In particular, of the three obvious interventions weight loss, blood pressure medication, and sodium restriction; sodium reduction seems to have the smallest impact and at the cost of potentially making your food significantly less palatable. There is a pretty substantial part of the population where, in quality of life adjusted terms it would not be worth it. Reducing sodium intake from something like 12 g/day to the recommended 2.3 g/day would take most of the joy they get out of eating. The expected reduction in blood pressure might be as much as 5 mmHg, but they likely would still need medication and the difference would still be entirely controllable with medication dose.

The best controlled long-term study I've seen is from the Mars500 people. They did find the expected dose response relationship. But, for normal people the reductions in intake would not feel "modest" as the He et.al. title implies. They also show that the 24 hour sodium urine measures used in most of those meta-analyses are, at best, an imperfect proxy for long term sodium intake.

All of this not medical advice. That being said, high blood pressure is very likely supper bad for you. If you have high blood pressure the modern pharmaceutical interventions are nearly perfect. Drastic sodium reduction might be marginally beneficial, or not. The aggregate evidence seems to indicate that it will produce a reduction in blood pressure, but the effect size (even in those pro reduction review papers) is likely too small small to fully resolve chronic significantly elevated blood pressure, for most people.

I didn't know the Mars500 project had been so rigorous. Is there anything interesting that came out of it?

Mostly that they didn't have to rely on urine samples or food log proxies, and they observed for long enough to avoid the transient effects on body water. I assume the transient change in plasma volume has very little benifial impact on long term health. Since it was pretty long term, they made enough samples on each individual to clearly see the effects on the longitudinal axis, which is much more what you care about at an individual intervention level.

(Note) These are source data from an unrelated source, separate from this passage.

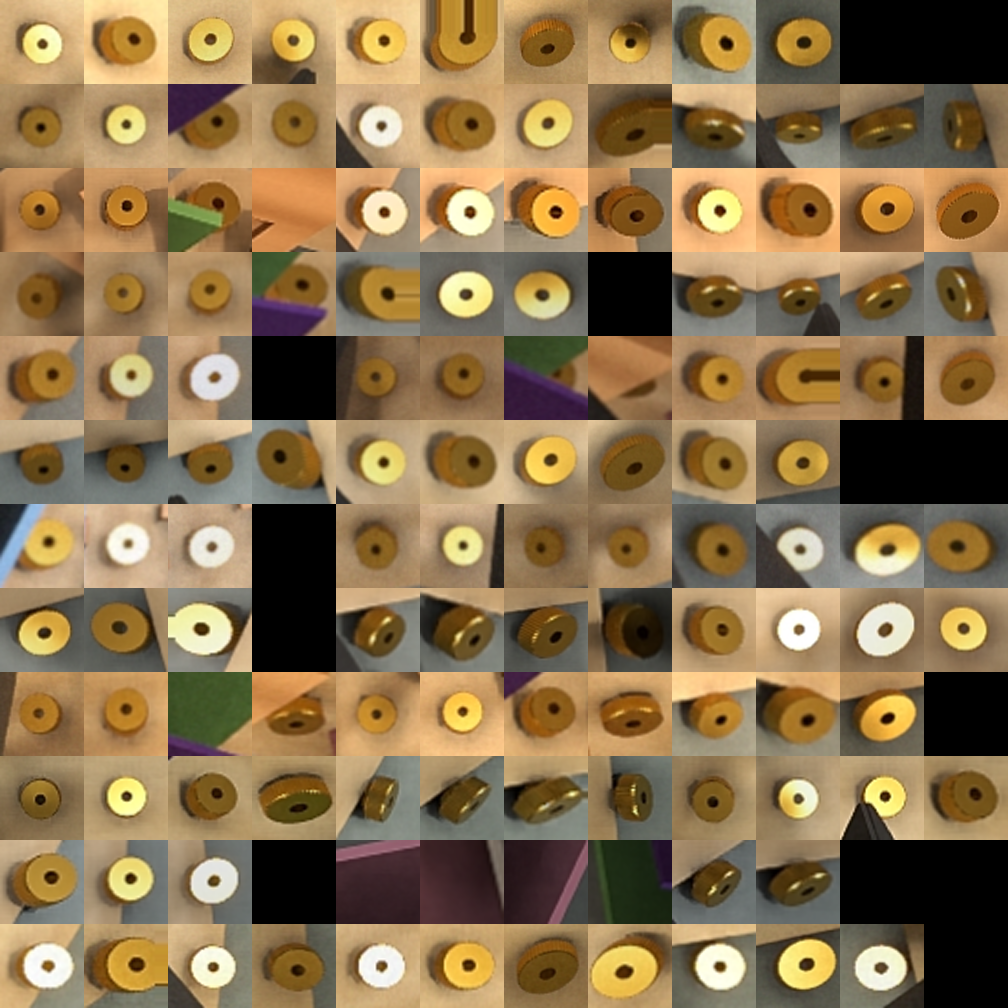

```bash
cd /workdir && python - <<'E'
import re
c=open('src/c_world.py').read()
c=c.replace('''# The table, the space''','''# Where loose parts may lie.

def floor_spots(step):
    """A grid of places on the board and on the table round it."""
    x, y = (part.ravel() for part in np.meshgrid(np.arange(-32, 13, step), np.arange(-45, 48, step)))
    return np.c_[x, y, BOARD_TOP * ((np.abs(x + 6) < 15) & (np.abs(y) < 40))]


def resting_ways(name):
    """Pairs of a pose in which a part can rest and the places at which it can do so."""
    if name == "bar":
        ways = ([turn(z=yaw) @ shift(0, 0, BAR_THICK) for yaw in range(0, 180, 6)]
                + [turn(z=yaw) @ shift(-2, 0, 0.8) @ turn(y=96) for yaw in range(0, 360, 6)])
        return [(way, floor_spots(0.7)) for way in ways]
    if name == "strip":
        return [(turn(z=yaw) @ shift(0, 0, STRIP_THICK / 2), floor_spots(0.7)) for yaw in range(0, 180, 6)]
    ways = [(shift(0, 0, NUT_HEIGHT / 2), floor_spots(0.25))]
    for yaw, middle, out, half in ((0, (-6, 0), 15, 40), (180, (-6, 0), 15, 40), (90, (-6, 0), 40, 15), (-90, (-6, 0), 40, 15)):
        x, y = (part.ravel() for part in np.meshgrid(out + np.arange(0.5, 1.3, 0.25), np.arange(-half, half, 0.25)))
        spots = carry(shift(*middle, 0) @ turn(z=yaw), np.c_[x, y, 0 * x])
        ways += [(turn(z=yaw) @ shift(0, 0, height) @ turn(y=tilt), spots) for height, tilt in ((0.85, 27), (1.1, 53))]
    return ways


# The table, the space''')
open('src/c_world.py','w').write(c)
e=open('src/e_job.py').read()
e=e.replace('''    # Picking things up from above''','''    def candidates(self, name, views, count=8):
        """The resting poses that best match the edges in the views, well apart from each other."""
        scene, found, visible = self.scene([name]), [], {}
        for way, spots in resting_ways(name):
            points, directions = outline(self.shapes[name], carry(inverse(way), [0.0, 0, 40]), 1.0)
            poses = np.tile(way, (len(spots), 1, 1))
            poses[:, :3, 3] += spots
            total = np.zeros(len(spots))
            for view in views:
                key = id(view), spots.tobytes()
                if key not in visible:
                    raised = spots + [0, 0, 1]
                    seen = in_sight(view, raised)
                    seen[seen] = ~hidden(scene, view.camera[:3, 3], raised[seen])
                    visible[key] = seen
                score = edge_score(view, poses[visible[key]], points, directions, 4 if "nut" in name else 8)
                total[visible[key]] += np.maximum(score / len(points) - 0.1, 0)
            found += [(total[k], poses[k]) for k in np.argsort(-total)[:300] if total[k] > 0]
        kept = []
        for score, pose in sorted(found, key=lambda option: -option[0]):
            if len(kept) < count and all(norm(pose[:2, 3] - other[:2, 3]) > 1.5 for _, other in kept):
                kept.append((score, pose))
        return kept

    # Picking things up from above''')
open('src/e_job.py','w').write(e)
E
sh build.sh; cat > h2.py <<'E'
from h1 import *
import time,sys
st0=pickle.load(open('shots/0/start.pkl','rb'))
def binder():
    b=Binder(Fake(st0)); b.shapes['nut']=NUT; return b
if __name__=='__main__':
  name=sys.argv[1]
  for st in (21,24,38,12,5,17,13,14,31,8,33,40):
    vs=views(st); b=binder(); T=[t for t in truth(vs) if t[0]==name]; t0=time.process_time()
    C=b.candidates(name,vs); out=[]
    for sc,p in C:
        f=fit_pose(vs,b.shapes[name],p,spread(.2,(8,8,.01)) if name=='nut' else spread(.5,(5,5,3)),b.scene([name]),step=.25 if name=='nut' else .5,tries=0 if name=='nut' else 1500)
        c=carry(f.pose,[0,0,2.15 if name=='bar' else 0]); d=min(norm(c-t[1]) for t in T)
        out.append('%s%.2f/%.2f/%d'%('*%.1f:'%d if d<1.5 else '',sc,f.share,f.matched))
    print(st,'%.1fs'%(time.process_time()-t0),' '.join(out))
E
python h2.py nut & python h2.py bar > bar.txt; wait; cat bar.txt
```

If you look at the plots in the supplemental materials, you can very clearly see the step change in blood pressure with sodium in each individual. You can also see seasonality in urine sodium excretion that is independent of sodium intake.

The part I don't like about just using urine samples is, why isn't you null that the body reestablishes homeostasis when it increases/decreases excretion? Like obviously since your body excreats less sodium if you consume less sodium the net is smaller than the raw magnitude of adjustment you make. Why isn't the net zero over the long term? What is the proposed mechanism by which reducing sodium is improving health? A naive model of less sodium leads to less plasma leads to lower blood pressure leads to better health doesn't work, because plasma volumes return to close to normal once you body has a chance to decrease excreation and restore osmotic balance.

Helpfully they observe in highly controlled conditions over a long enough period you can see that there are indeed appreciable hormonal contributions beyond pure osmotic arguments. It is assumed that the mechical effect of lower pressure and the hormonal effects are beneficial. You can lower the mechical pressure with medication though, so the residual question is what the health effects of sodium are beyond blood pressure. That I don't know. The mainstream consensus seems to be more sodium is bad independent of blood pressure. Hard to say for sure though, since high sodium food is correlated with other things that are bad for us when they try to disentangle it in population level studies.